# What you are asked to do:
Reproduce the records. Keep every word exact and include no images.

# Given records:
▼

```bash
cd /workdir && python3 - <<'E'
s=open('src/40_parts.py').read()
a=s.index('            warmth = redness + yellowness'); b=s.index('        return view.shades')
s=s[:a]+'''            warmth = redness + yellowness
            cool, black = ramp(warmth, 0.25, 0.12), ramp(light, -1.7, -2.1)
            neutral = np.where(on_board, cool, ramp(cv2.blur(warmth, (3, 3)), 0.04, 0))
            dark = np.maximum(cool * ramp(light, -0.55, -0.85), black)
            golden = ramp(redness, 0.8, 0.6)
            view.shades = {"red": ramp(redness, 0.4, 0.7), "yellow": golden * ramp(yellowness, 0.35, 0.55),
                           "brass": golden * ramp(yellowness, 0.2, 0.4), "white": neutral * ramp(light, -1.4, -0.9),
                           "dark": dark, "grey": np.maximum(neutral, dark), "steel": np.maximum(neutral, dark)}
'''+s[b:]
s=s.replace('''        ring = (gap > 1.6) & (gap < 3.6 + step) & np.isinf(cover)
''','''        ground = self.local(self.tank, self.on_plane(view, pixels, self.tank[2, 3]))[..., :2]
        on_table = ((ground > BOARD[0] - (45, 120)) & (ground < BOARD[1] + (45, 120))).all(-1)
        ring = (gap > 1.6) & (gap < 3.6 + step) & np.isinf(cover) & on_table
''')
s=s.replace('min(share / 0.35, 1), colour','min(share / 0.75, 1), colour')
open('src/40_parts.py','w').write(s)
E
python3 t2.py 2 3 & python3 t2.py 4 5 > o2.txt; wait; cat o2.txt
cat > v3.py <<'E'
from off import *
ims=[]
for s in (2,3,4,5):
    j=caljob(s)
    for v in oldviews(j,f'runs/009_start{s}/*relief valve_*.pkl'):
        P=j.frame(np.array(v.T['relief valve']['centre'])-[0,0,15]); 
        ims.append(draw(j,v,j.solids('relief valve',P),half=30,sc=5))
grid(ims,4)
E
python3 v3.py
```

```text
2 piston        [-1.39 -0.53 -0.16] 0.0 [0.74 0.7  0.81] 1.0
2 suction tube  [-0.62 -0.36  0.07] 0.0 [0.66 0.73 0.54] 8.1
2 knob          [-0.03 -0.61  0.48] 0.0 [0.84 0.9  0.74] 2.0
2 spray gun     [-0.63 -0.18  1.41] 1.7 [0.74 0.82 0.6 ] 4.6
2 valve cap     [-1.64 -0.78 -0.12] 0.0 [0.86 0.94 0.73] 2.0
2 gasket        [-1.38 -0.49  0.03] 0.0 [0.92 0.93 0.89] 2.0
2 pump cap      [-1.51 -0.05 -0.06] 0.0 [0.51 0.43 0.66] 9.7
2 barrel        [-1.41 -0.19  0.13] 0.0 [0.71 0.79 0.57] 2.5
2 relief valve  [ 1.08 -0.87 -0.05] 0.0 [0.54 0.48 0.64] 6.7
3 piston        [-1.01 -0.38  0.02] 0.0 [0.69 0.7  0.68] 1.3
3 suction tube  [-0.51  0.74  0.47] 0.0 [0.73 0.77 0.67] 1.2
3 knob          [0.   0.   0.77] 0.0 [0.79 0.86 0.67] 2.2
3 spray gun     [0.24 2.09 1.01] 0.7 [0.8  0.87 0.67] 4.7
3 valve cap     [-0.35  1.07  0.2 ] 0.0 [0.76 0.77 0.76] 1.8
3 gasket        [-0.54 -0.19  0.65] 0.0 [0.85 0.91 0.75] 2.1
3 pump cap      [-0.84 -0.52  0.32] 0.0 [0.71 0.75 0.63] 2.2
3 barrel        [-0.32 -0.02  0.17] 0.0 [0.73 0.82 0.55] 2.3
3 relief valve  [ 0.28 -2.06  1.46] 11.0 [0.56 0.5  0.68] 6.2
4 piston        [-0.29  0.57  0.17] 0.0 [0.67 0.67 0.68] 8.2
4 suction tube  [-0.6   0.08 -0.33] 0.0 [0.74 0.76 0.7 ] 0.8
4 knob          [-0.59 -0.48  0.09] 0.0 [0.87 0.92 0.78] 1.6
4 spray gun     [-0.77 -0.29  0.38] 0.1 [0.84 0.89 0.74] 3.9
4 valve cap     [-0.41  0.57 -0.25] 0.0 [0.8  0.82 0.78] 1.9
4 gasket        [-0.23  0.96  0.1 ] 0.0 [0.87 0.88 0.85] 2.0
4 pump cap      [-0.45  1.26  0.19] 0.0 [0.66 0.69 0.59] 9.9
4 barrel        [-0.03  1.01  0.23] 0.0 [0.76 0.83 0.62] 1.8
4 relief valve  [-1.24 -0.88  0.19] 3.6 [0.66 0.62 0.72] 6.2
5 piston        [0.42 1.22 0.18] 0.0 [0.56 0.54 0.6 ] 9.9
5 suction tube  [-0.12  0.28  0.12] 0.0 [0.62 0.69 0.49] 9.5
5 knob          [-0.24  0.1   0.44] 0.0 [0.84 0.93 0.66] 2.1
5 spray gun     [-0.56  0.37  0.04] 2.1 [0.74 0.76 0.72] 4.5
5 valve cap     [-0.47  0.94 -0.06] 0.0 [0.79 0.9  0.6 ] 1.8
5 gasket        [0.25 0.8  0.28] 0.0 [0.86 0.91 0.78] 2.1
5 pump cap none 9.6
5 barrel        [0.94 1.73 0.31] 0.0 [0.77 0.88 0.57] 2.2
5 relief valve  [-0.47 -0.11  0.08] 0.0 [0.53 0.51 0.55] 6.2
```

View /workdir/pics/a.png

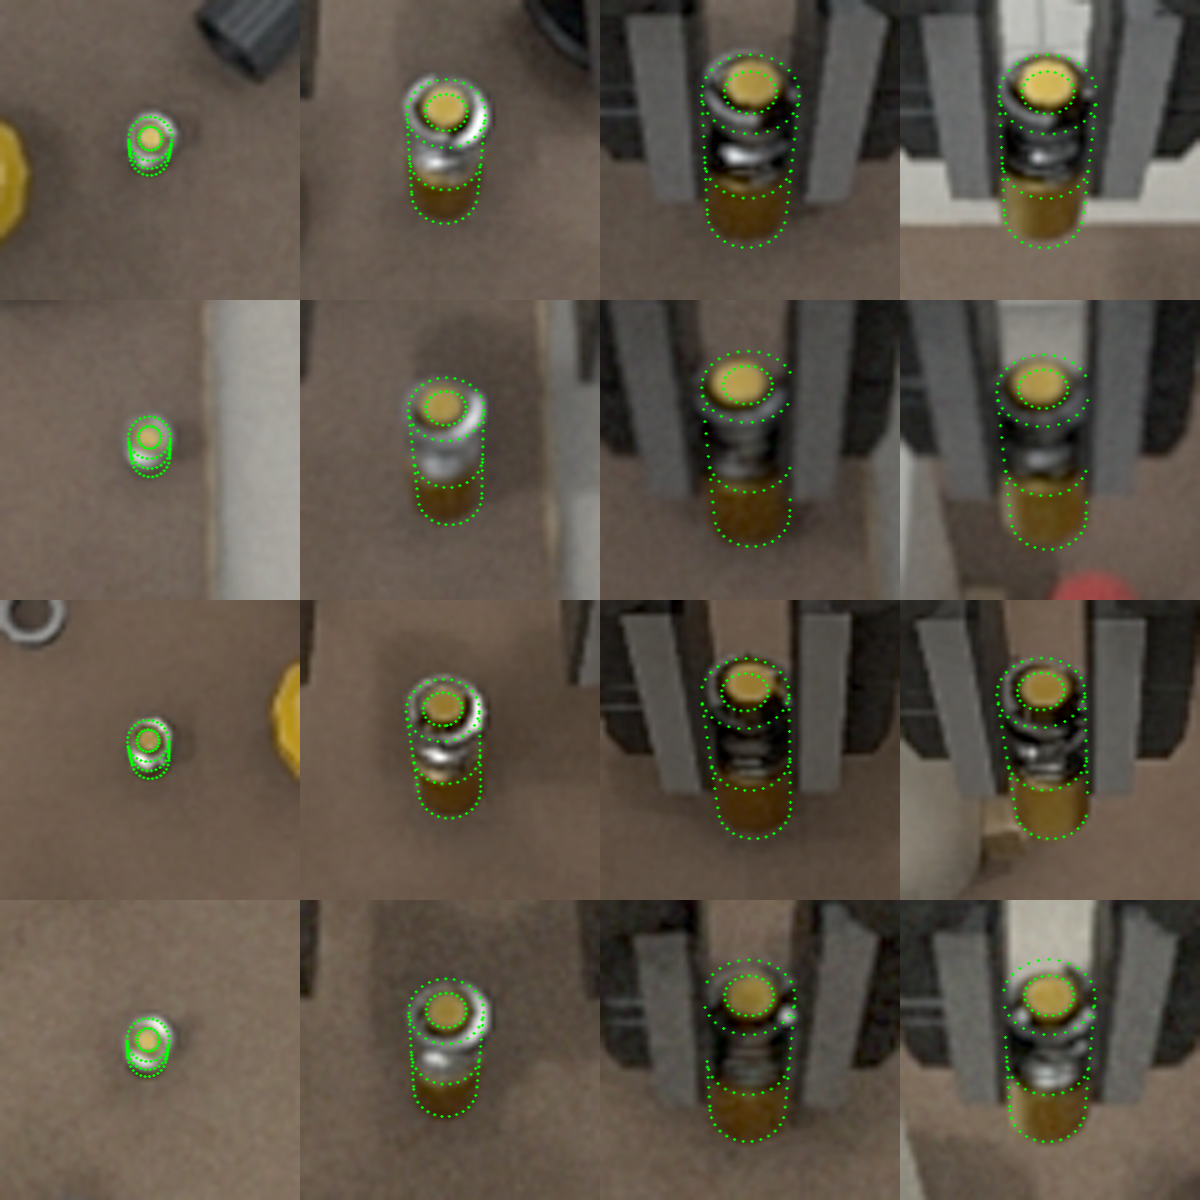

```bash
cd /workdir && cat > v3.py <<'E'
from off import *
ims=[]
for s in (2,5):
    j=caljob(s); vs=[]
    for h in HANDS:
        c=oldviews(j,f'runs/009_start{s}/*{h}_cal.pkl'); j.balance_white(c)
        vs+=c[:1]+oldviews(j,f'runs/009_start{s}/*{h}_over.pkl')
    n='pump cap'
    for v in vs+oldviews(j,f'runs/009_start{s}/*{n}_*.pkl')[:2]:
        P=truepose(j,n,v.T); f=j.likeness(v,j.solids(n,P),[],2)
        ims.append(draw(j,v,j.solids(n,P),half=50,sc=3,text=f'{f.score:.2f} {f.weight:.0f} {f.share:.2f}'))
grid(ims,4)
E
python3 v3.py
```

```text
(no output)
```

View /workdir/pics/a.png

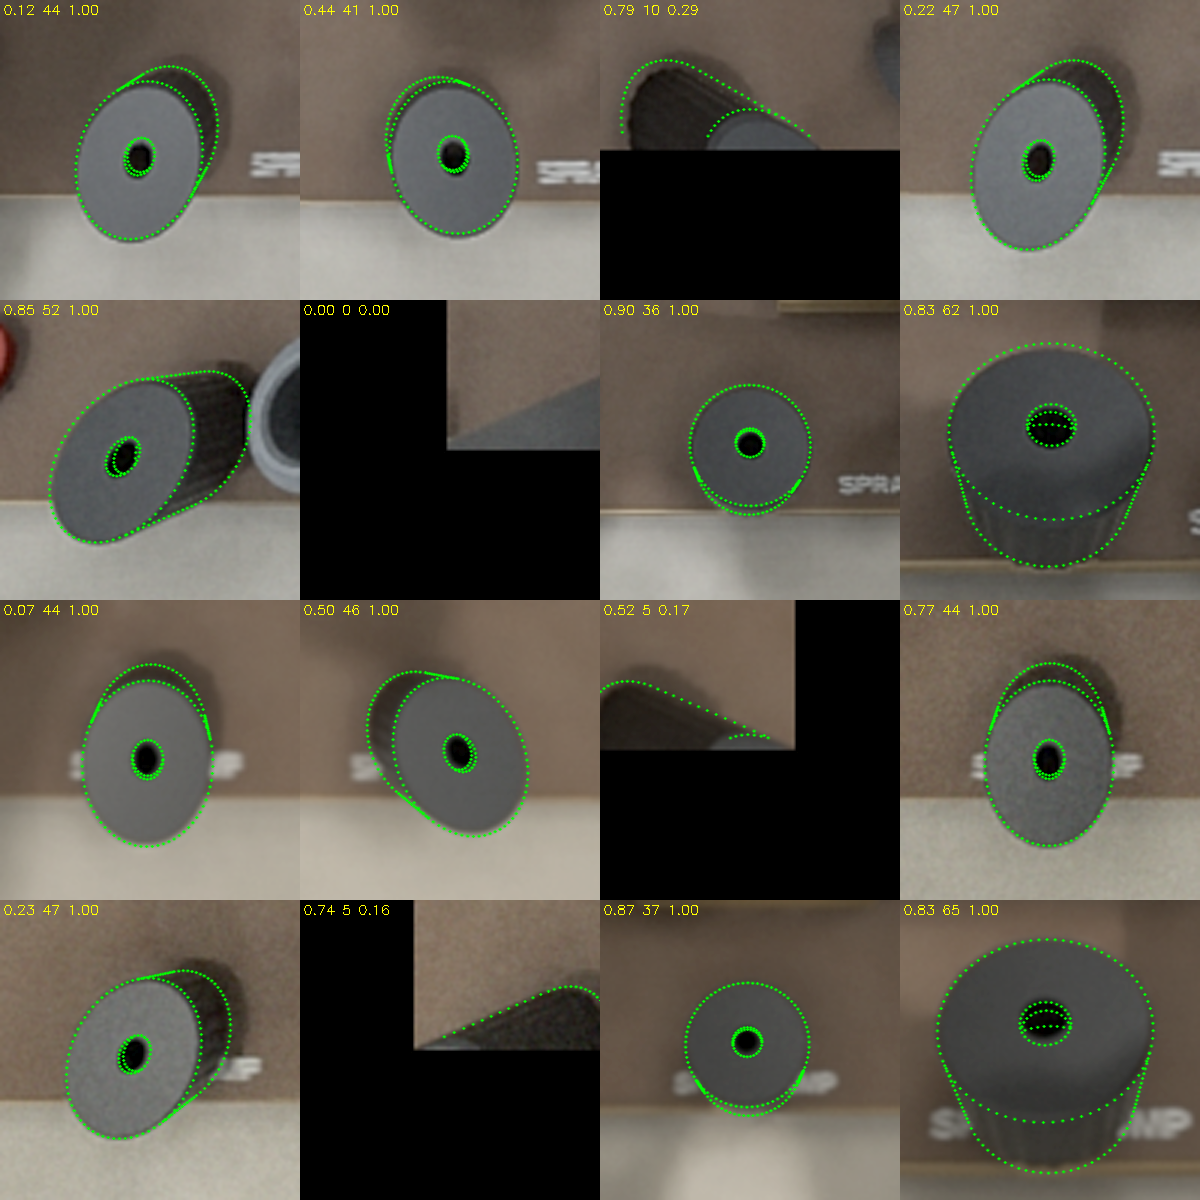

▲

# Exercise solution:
```bash
cd /workdir && python3 - <<'E'
s=open('src/40_parts.py').read()
a=s.index('            warmth = redness + yellowness'); b=s.index('        return view.shades')
s=s[:a]+'''            warmth = redness + yellowness
            cool, black = ramp(warmth, 0.25, 0.12), ramp(light, -1.7, -2.1)
            neutral = np.where(on_board, cool, ramp(cv2.blur(warmth, (3, 3)), 0.04, 0))
            dark = np.maximum(cool * ramp(light, -0.55, -0.85), black)
            golden = ramp(redness, 0.8, 0.6)
            view.shades = {"red": ramp(redness, 0.4, 0.7), "yellow": golden * ramp(yellowness, 0.35, 0.55),
                           "brass": golden * ramp(yellowness, 0.2, 0.4), "white": neutral * ramp(light, -1.4, -0.9),
                           "dark": dark, "grey": np.maximum(neutral, dark), "steel": np.maximum(neutral, dark)}
'''+s[b:]
s=s.replace('''        ring = (gap > 1.6) & (gap < 3.6 + step) & np.isinf(cover)
''','''        ground = self.local(self.tank, self.on_plane(view, pixels, self.tank[2, 3]))[..., :2]
        on_table = ((ground > BOARD[0] - (45, 120)) & (ground < BOARD[1] + (45, 120))).all(-1)
        ring = (gap > 1.6) & (gap < 3.6 + step) & np.isinf(cover) & on_table
''')
s=s.replace('min(share / 0.35, 1), colour','min(share / 0.75, 1), colour')
open('src/40_parts.py','w').write(s)
E
python3 t2.py 2 3 & python3 t2.py 4 5 > o2.txt; wait; cat o2.txt
cat > v3.py <<'E'
from off import *
ims=[]
for s in (2,3,4,5):
    j=caljob(s)
    for v in oldviews(j,f'runs/009_start{s}/*relief valve_*.pkl'):
        P=j.frame(np.array(v.T['relief valve']['centre'])-[0,0,15]); 
        ims.append(draw(j,v,j.solids('relief valve',P),half=30,sc=5))
grid(ims,4)
E
python3 v3.py
```

```text
2 piston        [-1.39 -0.53 -0.16] 0.0 [0.74 0.7  0.81] 1.0
2 suction tube  [-0.62 -0.36  0.07] 0.0 [0.66 0.73 0.54] 8.1
2 knob          [-0.03 -0.61  0.48] 0.0 [0.84 0.9  0.74] 2.0
2 spray gun     [-0.63 -0.18  1.41] 1.7 [0.74 0.82 0.6 ] 4.6
2 valve cap     [-1.64 -0.78 -0.12] 0.0 [0.86 0.94 0.73] 2.0
2 gasket        [-1.38 -0.49  0.03] 0.0 [0.92 0.93 0.89] 2.0
2 pump cap      [-1.51 -0.05 -0.06] 0.0 [0.51 0.43 0.66] 9.7
2 barrel        [-1.41 -0.19  0.13] 0.0 [0.71 0.79 0.57] 2.5
2 relief valve  [ 1.08 -0.87 -0.05] 0.0 [0.54 0.48 0.64] 6.7
3 piston        [-1.01 -0.38  0.02] 0.0 [0.69 0.7  0.68] 1.3
3 suction tube  [-0.51  0.74  0.47] 0.0 [0.73 0.77 0.67] 1.2
3 knob          [0.   0.   0.77] 0.0 [0.79 0.86 0.67] 2.2
3 spray gun     [0.24 2.09 1.01] 0.7 [0.8  0.87 0.67] 4.7
3 valve cap     [-0.35  1.07  0.2 ] 0.0 [0.76 0.77 0.76] 1.8
3 gasket        [-0.54 -0.19  0.65] 0.0 [0.85 0.91 0.75] 2.1
3 pump cap      [-0.84 -0.52  0.32] 0.0 [0.71 0.75 0.63] 2.2
3 barrel        [-0.32 -0.02  0.17] 0.0 [0.73 0.82 0.55] 2.3
3 relief valve  [ 0.28 -2.06  1.46] 11.0 [0.56 0.5  0.68] 6.2
4 piston        [-0.29  0.57  0.17] 0.0 [0.67 0.67 0.68] 8.2
4 suction tube  [-0.6   0.08 -0.33] 0.0 [0.74 0.76 0.7 ] 0.8
4 knob          [-0.59 -0.48  0.09] 0.0 [0.87 0.92 0.78] 1.6
4 spray gun     [-0.77 -0.29  0.38] 0.1 [0.84 0.89 0.74] 3.9
4 valve cap     [-0.41  0.57 -0.25] 0.0 [0.8  0.82 0.78] 1.9
4 gasket        [-0.23  0.96  0.1 ] 0.0 [0.87 0.88 0.85] 2.0
4 pump cap      [-0.45  1.26  0.19] 0.0 [0.66 0.69 0.59] 9.9
4 barrel        [-0.03  1.01  0.23] 0.0 [0.76 0.83 0.62] 1.8
4 relief valve  [-1.24 -0.88  0.19] 3.6 [0.66 0.62 0.72] 6.2
5 piston        [0.42 1.22 0.18] 0.0 [0.56 0.54 0.6 ] 9.9
5 suction tube  [-0.12  0.28  0.12] 0.0 [0.62 0.69 0.49] 9.5
5 knob          [-0.24  0.1   0.44] 0.0 [0.84 0.93 0.66] 2.1
5 spray gun     [-0.56  0.37  0.04] 2.1 [0.74 0.76 0.72] 4.5
5 valve cap     [-0.47  0.94 -0.06] 0.0 [0.79 0.9  0.6 ] 1.8
5 gasket        [0.25 0.8  0.28] 0.0 [0.86 0.91 0.78] 2.1
5 pump cap none 9.6
5 barrel        [0.94 1.73 0.31] 0.0 [0.77 0.88 0.57] 2.2
5 relief valve  [-0.47 -0.11  0.08] 0.0 [0.53 0.51 0.55] 6.2
```

View /workdir/pics/a.png


```bash
cd /workdir && cat > v3.py <<'E'
from off import *
ims=[]
for s in (2,5):
    j=caljob(s); vs=[]
    for h in HANDS:
        c=oldviews(j,f'runs/009_start{s}/*{h}_cal.pkl'); j.balance_white(c)
        vs+=c[:1]+oldviews(j,f'runs/009_start{s}/*{h}_over.pkl')
    n='pump cap'
    for v in vs+oldviews(j,f'runs/009_start{s}/*{n}_*.pkl')[:2]:
        P=truepose(j,n,v.T); f=j.likeness(v,j.solids(n,P),[],2)
        ims.append(draw(j,v,j.solids(n,P),half=50,sc=3,text=f'{f.score:.2f} {f.weight:.0f} {f.share:.2f}'))
grid(ims,4)
E
python3 v3.py
```

```text
(no output)
```

View /workdir/pics/a.png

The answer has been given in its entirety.